BU GÜN 10 MUHARREM AŞURE GÜNÜ VE ÜMMETİN SESSİZ ÇIĞLIĞI.

Engin Gültekin'in "yeni" yazısı...


Bugün 10 Muharrem… Aşûre günü. Yüzyıllar önce Kerbelâ’da susayan masumların kanı toprağa karıştı. Hz. Hüseyin, ailesi ve dostları zalim bir iktidarın karşısında adaleti, onuru ve hakikati haykırdığı için şehit edildi. Onlar susmadı. Bedelini canlarıyla ödediler. Bugün ise biz susuyoruz. Bedel ödememek için değil; rahatımız bozulmasın diye…

Çocukların gözlerindeki masumiyet, içimizde Kerbelâ'nın yankılarını yeniden diriltti. O gözlerde bir ümmetin acısı var. O gözlerde Gazze var, Kudüs var, Doğu Türkistan, Arakan, Yemen, Şam var... O gözlerde susturulmuş çığlıklar, bastırılmış haykırışlar, mahzun bırakılmış çocukluklar var.

Ve biz hâlâ bekliyoruz…

Peki, neyi?

Emperyalizmin çarkı bütün hızıyla dönüyor. Küresel sömürü düzeni ümmetin damarlarından çektiği kanla besleniyor. Ve bizler, “Hüseyin’in yolundayız” diyenler, hâlâ seyrediyoruz. Sessizliğimizle Yezid’in düzenine oksijen taşıyoruz. Çocuklarımızın ellerine oyuncak yerine moloz veriliyor, anneler gözyaşıyla sabah ediyor, babalar ya toprağın altında ya da zindanda. Ama sözde ümmetin öncüleri ekranlarda, kürsülerde, rahat koltuklarda konforun, imajın ve menfaatin peşinde…
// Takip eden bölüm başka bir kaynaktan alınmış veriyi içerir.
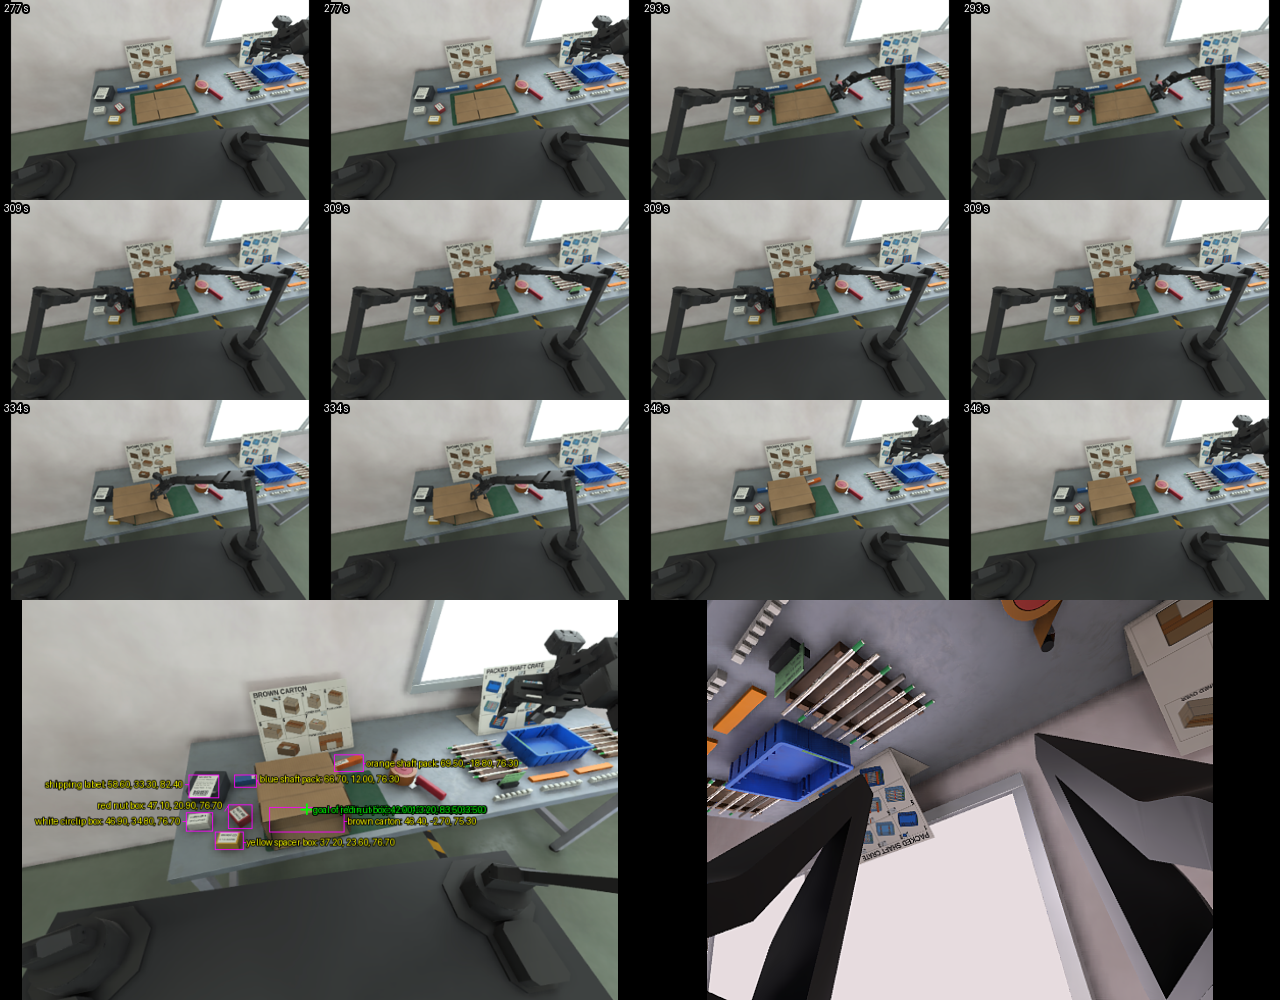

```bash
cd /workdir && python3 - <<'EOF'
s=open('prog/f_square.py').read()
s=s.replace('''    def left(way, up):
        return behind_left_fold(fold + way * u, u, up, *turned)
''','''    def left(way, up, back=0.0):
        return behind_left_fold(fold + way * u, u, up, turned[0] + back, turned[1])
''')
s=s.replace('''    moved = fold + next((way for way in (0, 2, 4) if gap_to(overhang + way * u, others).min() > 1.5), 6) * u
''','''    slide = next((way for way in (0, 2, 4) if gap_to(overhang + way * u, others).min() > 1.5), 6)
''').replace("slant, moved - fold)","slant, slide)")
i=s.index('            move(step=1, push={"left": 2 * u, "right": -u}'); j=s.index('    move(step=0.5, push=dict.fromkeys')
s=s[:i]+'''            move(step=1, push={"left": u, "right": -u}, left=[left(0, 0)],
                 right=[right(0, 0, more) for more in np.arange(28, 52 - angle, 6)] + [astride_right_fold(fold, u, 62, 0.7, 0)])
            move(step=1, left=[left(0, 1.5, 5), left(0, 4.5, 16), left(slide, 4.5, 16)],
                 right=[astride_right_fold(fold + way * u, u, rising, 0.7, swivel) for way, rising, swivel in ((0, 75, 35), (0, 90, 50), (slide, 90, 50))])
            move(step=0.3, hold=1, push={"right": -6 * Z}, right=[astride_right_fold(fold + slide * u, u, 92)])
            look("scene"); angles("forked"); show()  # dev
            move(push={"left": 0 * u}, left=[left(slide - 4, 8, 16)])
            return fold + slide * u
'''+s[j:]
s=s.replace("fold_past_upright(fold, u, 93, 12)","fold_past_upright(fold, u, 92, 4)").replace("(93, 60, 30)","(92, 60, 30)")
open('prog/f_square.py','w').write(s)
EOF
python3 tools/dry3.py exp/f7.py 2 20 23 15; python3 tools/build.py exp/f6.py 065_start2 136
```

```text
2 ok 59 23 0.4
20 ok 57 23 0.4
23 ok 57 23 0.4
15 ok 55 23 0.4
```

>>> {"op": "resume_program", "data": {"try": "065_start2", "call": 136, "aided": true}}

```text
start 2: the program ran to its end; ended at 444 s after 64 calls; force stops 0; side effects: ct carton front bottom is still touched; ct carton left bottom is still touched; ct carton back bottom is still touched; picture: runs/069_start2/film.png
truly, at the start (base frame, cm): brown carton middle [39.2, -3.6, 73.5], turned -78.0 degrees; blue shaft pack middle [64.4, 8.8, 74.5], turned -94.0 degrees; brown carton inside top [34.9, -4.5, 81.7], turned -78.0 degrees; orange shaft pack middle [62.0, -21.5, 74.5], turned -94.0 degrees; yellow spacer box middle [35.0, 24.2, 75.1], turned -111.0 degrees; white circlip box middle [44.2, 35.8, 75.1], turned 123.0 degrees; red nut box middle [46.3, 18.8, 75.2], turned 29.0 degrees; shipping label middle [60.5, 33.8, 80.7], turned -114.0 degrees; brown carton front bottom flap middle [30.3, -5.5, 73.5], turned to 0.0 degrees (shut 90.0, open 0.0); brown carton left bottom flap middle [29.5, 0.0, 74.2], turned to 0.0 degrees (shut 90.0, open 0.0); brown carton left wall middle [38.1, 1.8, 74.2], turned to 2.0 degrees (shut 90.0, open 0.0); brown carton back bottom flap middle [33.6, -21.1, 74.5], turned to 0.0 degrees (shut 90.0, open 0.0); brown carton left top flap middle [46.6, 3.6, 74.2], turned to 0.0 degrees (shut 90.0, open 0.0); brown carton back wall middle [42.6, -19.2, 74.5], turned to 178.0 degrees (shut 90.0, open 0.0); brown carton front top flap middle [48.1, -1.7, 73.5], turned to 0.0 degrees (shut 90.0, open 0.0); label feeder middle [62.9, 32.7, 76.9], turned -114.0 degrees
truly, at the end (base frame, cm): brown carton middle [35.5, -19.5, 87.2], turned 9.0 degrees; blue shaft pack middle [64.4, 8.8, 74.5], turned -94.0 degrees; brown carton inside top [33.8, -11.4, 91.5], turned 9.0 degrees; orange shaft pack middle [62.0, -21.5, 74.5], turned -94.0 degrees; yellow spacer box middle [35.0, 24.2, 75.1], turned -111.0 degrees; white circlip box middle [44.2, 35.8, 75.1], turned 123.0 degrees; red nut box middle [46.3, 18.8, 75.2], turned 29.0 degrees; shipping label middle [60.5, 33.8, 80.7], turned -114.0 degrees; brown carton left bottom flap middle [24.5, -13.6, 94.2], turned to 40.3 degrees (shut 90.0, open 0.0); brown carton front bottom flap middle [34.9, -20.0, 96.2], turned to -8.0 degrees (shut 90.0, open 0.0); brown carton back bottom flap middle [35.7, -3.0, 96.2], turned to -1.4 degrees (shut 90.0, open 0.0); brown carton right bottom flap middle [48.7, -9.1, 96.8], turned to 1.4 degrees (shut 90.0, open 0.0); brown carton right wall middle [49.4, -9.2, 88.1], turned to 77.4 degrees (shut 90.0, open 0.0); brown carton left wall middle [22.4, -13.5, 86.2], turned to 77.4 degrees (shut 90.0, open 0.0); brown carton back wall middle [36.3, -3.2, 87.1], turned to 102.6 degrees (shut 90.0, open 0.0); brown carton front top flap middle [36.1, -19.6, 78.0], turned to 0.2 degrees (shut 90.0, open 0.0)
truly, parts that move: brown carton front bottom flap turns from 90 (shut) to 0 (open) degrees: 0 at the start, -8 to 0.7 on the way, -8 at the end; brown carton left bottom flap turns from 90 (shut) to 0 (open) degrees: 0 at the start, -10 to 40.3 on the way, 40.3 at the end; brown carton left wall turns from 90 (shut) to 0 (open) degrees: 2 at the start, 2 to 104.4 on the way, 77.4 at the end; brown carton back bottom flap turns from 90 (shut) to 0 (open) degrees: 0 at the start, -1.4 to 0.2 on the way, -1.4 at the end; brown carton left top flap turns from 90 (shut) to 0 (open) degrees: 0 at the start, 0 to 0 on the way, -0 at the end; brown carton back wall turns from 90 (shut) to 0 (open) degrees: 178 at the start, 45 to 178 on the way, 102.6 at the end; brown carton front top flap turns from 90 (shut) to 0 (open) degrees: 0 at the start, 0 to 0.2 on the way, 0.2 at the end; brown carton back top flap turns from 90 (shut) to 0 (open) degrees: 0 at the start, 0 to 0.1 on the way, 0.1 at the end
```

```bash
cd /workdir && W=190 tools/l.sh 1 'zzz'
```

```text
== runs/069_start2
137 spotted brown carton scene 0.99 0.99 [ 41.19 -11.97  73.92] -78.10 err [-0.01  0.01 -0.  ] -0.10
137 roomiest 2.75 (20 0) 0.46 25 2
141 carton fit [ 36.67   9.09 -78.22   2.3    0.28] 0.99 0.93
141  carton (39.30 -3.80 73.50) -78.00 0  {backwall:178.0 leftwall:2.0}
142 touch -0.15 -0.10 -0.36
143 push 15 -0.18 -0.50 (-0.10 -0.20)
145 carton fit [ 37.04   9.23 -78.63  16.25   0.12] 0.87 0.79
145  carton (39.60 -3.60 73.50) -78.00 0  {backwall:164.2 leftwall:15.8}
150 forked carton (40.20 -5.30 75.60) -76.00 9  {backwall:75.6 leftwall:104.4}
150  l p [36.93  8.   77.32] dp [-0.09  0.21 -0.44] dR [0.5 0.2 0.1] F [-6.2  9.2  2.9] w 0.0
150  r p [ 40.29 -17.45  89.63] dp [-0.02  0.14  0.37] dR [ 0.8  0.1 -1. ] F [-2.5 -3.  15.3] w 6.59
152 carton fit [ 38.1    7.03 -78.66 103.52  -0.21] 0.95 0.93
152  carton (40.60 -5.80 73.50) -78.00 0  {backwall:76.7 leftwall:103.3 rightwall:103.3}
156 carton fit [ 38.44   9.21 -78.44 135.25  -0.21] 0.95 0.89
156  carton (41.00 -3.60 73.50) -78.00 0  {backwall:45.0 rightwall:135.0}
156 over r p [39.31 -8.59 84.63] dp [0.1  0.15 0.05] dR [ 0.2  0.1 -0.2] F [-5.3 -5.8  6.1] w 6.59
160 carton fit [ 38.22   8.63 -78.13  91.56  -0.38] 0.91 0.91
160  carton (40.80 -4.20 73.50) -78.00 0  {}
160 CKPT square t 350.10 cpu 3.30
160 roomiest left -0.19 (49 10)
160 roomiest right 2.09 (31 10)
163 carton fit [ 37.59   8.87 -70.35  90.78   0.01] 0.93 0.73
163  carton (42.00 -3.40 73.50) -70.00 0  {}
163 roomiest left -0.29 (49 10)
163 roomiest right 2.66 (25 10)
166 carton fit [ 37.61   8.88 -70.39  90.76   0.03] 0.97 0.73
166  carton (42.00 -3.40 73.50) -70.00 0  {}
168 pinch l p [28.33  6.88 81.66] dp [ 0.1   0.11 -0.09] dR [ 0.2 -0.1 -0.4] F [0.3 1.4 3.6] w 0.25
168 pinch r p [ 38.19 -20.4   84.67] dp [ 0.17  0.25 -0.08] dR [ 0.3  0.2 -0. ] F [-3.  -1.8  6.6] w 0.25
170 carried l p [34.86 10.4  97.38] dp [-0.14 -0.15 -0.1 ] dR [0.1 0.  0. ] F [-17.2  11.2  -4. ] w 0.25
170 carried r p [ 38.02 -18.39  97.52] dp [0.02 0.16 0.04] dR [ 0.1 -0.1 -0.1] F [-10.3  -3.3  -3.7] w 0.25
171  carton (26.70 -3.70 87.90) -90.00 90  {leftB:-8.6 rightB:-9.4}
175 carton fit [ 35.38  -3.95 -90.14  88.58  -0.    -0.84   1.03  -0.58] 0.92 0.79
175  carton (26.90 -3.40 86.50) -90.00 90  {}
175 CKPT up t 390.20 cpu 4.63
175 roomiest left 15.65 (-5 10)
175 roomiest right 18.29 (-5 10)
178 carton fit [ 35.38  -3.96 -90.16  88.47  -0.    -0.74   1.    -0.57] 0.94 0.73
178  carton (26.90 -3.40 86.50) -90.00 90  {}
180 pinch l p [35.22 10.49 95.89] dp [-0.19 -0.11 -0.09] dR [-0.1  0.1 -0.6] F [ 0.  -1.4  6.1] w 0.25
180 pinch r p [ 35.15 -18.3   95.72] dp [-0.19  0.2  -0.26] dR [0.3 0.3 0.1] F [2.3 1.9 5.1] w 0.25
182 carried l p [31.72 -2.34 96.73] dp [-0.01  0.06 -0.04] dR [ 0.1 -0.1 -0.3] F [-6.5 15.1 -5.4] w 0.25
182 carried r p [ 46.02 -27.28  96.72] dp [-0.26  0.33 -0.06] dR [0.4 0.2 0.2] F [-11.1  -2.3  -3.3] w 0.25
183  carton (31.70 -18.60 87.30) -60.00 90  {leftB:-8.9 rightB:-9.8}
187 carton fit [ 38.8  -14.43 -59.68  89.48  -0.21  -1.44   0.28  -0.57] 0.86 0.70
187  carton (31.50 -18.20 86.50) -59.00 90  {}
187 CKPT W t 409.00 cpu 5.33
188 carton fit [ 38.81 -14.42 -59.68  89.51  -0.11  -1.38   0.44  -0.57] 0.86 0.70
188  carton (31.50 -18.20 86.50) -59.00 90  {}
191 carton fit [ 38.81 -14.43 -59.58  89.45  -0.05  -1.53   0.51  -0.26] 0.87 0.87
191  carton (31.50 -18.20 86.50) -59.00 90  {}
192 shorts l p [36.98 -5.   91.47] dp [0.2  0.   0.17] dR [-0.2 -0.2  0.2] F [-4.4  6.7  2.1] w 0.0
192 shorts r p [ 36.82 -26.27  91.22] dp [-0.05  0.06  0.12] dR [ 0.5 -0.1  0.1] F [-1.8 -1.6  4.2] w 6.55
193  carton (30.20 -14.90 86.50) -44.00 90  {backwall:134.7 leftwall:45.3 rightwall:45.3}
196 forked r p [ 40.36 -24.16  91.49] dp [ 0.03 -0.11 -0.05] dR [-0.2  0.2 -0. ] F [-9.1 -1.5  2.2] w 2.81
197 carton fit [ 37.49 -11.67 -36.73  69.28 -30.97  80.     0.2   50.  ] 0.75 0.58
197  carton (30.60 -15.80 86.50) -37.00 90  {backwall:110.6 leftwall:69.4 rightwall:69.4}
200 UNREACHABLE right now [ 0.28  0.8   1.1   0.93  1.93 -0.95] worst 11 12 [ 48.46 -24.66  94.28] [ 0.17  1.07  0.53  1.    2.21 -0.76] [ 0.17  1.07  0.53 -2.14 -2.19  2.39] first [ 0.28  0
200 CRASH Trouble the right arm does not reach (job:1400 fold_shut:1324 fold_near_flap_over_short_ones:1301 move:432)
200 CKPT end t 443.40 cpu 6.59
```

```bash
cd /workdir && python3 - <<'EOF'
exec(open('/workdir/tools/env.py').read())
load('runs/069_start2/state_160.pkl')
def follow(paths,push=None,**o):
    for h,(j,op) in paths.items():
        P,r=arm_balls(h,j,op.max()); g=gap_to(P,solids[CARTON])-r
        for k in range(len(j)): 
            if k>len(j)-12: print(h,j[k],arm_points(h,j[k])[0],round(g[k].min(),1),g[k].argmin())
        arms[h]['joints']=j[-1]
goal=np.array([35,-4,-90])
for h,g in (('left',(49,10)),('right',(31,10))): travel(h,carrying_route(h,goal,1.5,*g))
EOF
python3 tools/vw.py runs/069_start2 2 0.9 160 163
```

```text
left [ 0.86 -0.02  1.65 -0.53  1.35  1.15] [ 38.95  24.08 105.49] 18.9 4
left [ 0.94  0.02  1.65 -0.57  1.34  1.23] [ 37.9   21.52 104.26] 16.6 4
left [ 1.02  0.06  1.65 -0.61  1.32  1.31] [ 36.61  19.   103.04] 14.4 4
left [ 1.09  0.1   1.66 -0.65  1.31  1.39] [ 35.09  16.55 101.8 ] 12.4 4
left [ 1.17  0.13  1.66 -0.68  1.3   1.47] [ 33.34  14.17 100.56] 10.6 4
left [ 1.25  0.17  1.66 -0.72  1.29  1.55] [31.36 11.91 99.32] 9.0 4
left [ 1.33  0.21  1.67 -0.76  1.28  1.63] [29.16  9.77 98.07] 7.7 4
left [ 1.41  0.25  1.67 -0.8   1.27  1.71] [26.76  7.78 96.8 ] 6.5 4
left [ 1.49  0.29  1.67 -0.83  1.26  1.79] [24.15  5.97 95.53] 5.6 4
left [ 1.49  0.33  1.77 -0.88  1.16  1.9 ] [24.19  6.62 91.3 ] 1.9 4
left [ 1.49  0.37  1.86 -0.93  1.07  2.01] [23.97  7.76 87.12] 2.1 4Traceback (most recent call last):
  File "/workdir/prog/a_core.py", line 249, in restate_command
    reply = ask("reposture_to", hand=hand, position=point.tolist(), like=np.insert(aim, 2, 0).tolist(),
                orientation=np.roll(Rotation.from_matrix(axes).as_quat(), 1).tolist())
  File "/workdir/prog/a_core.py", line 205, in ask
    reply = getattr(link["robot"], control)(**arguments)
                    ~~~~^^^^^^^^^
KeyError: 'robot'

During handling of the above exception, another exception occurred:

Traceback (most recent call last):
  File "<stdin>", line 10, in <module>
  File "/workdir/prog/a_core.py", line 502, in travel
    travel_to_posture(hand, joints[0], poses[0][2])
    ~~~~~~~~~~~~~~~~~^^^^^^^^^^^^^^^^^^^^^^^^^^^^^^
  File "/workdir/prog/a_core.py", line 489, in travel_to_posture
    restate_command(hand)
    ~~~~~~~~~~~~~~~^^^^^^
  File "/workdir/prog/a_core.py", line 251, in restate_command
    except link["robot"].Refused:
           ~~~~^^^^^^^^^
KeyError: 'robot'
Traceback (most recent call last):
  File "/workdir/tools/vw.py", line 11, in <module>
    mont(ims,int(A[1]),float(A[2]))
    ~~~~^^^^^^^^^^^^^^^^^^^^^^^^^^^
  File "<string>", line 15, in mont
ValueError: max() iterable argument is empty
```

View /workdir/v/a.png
Emperyalistler tarafından sömürülen yerlere yardım gòtürerek kendilerini avutmaktalar. Çünkü sömürü çarkını kırmak ve yardım yapılan insanları bu sömürüden kurtaracak ve projeleri var. Ne de cesaretleri. Biz bu cesareti Kerbala’dan sonra kaybettik.

Kerbela’da parça parça olan hakkın parçalarını bir türlü birleştiremedik.

Bugün ümmet coğrafyası her biri hakkın bir parçasını hakkın tamamı zannetmekte ve hak bende inancıyla avunmaktadır. Şeytan ve dostları ve emperyalist sömürgeciler bu durumdan gayet memnun böl parçala zayıf bırak sonra yut anlayışıyla ümmet coğrafyasını darmadağın etmiş durumda...

Bugün ümmet coğrafyası adeta Kerbelâ’nın coğrafi olarak genişlemiş hâli.

Kerbelâ artık sadece bir çöl değil;

Kerbelâ, Gazze’nin sokaklarında,

Kerbelâ, Şam’ın yıkık mahallelerinde,

Kerbelâ, Keşmir’de, Arakan’da, Doğu Türkistan’da, Yemen’de…

Ama Hüseyin’in yolunda olduğunu söyleyenlerin çoğu ya susmuş ya da başka gündemlerde boğulmuş durumda.

Ve en acısı da şu:

Zalimlerin cesaretini, mazlumların sessizliği büyütüyor.

Kerbelâ sadece bir matem günü değildir. Sadece yas tutmakla Hüseyin’in izinden gidilmez.

Hüseyin olmak; zalime karşı susmamak, hakkı söylemek, bedel ödemeye razı olmak demektir.

Hüseyin olmak; imanın, onurun ve şerefin hayata dönüşmesidir.

Kerbelâ bir anma değil, bir çağrıdır:

"Zulme razı olma!"

"Saraylarda değil, sokaklarda ol!"

"Güçlülerin yanında değil, hakikatin safında dur!"

Bugün birçok sözde âlimin, yazarın, önderin tek derdi daha büyük bir ev, daha konforlu bir araç, daha geniş bir çevre… Ama mazlumun duasında isimleri yok!

Çünkü meydan boş…

Sözün kıymeti kalmamış…

Sükût, bir duruş değil; bir kaçış olmuş…

Kerbelâ bir sınavdı. Bugün de bir sınav var.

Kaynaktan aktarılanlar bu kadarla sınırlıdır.